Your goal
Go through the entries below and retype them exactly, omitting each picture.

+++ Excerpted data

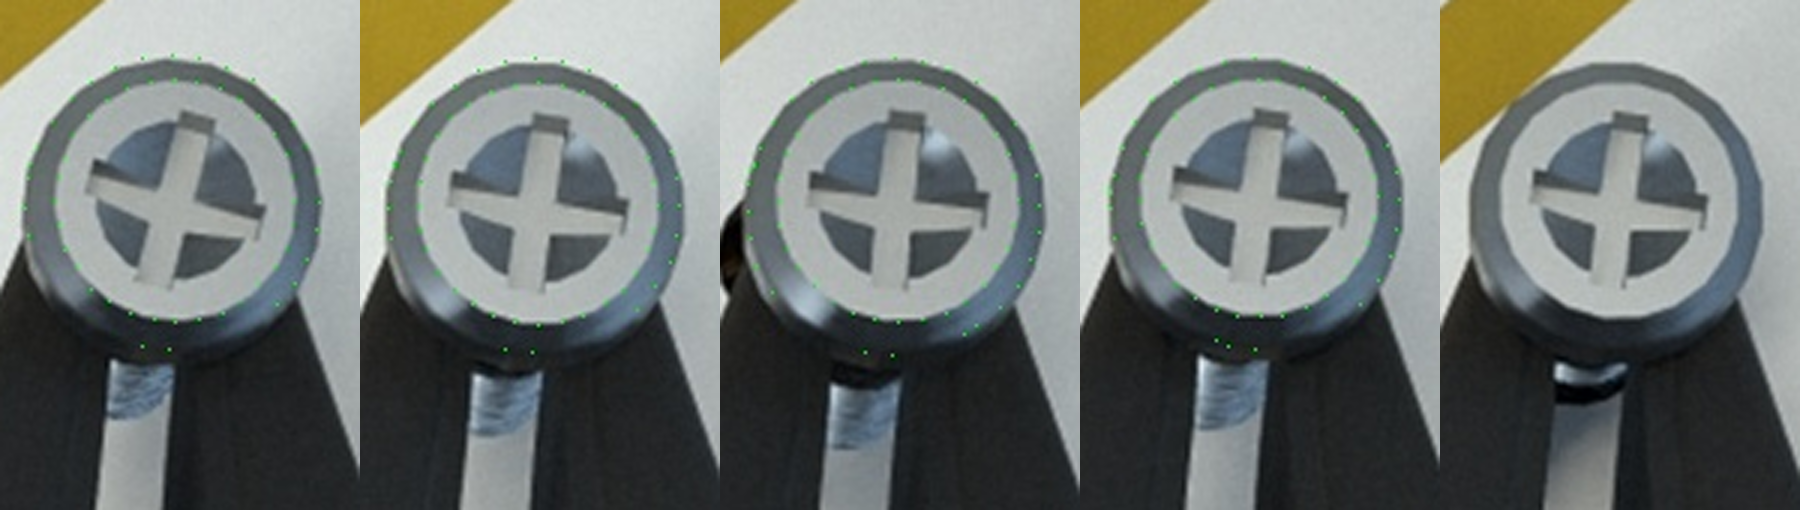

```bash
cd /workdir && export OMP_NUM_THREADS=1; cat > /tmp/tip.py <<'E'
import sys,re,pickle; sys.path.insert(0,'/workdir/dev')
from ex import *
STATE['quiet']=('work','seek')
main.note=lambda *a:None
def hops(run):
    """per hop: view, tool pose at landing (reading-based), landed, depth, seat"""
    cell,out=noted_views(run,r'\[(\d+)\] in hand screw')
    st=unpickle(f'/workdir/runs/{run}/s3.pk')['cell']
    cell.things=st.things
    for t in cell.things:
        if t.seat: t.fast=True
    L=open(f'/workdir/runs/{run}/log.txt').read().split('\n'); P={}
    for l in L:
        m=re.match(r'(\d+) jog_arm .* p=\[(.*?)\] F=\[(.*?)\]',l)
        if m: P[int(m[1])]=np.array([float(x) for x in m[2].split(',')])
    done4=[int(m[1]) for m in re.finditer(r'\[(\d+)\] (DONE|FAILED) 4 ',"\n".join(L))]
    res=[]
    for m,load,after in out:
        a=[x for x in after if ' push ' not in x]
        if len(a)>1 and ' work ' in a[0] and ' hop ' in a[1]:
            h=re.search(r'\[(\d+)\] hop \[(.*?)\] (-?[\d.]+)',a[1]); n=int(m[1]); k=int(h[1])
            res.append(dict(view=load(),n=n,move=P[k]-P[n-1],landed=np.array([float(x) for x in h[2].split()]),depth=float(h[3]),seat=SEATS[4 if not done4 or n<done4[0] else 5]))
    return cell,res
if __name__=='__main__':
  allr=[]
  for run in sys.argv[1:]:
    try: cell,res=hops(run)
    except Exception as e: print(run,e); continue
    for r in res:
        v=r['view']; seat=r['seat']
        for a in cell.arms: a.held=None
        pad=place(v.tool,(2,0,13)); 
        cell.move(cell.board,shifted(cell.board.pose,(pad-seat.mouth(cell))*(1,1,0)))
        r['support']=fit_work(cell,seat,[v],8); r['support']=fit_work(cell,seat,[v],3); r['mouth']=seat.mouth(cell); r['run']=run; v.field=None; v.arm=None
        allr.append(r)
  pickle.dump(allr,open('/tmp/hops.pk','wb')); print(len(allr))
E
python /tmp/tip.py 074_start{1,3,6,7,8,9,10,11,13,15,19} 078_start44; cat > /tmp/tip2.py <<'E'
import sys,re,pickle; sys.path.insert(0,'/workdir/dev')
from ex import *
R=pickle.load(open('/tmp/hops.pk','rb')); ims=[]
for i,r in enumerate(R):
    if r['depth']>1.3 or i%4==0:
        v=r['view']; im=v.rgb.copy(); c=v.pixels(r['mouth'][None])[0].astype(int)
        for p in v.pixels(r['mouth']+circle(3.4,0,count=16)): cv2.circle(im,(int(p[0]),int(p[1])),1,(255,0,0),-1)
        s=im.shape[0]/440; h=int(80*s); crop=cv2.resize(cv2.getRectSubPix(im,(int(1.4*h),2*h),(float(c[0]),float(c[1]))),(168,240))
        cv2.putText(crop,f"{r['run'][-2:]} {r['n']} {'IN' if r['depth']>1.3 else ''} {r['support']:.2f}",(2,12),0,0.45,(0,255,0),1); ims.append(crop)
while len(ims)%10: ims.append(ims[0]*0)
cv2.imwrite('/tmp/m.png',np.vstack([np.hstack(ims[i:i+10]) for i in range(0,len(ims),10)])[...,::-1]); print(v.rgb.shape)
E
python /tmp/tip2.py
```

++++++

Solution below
```bash
cd /workdir && export OMP_NUM_THREADS=1; cat > /tmp/tip.py <<'E'
import sys,re,pickle; sys.path.insert(0,'/workdir/dev')
from ex import *
STATE['quiet']=('work','seek')
main.note=lambda *a:None
def hops(run):
    """per hop: view, tool pose at landing (reading-based), landed, depth, seat"""
    cell,out=noted_views(run,r'\[(\d+)\] in hand screw')
    st=unpickle(f'/workdir/runs/{run}/s3.pk')['cell']
    cell.things=st.things
    for t in cell.things:
        if t.seat: t.fast=True
    L=open(f'/workdir/runs/{run}/log.txt').read().split('\n'); P={}
    for l in L:
        m=re.match(r'(\d+) jog_arm .* p=\[(.*?)\] F=\[(.*?)\]',l)
        if m: P[int(m[1])]=np.array([float(x) for x in m[2].split(',')])
    done4=[int(m[1]) for m in re.finditer(r'\[(\d+)\] (DONE|FAILED) 4 ',"\n".join(L))]
    res=[]
    for m,load,after in out:
        a=[x for x in after if ' push ' not in x]
        if len(a)>1 and ' work ' in a[0] and ' hop ' in a[1]:
            h=re.search(r'\[(\d+)\] hop \[(.*?)\] (-?[\d.]+)',a[1]); n=int(m[1]); k=int(h[1])
            res.append(dict(view=load(),n=n,move=P[k]-P[n-1],landed=np.array([float(x) for x in h[2].split()]),depth=float(h[3]),seat=SEATS[4 if not done4 or n<done4[0] else 5]))
    return cell,res
if __name__=='__main__':
  allr=[]
  for run in sys.argv[1:]:
    try: cell,res=hops(run)
    except Exception as e: print(run,e); continue
    for r in res:
        v=r['view']; seat=r['seat']
        for a in cell.arms: a.held=None
        pad=place(v.tool,(2,0,13)); 
        cell.move(cell.board,shifted(cell.board.pose,(pad-seat.mouth(cell))*(1,1,0)))
        r['support']=fit_work(cell,seat,[v],8); r['support']=fit_work(cell,seat,[v],3); r['mouth']=seat.mouth(cell); r['run']=run; v.field=None; v.arm=None
        allr.append(r)
  pickle.dump(allr,open('/tmp/hops.pk','wb')); print(len(allr))
E
python /tmp/tip.py 074_start{1,3,6,7,8,9,10,11,13,15,19} 078_start44; cat > /tmp/tip2.py <<'E'
import sys,re,pickle; sys.path.insert(0,'/workdir/dev')
from ex import *
R=pickle.load(open('/tmp/hops.pk','rb')); ims=[]
for i,r in enumerate(R):
    if r['depth']>1.3 or i%4==0:
        v=r['view']; im=v.rgb.copy(); c=v.pixels(r['mouth'][None])[0].astype(int)
        for p in v.pixels(r['mouth']+circle(3.4,0,count=16)): cv2.circle(im,(int(p[0]),int(p[1])),1,(255,0,0),-1)
        s=im.shape[0]/440; h=int(80*s); crop=cv2.resize(cv2.getRectSubPix(im,(int(1.4*h),2*h),(float(c[0]),float(c[1]))),(168,240))
        cv2.putText(crop,f"{r['run'][-2:]} {r['n']} {'IN' if r['depth']>1.3 else ''} {r['support']:.2f}",(2,12),0,0.45,(0,255,0),1); ims.append(crop)
while len(ims)%10: ims.append(ims[0]*0)
cv2.imwrite('/tmp/m.png',np.vstack([np.hstack(ims[i:i+10]) for i in range(0,len(ims),10)])[...,::-1]); print(v.rgb.shape)
E
python /tmp/tip2.py
```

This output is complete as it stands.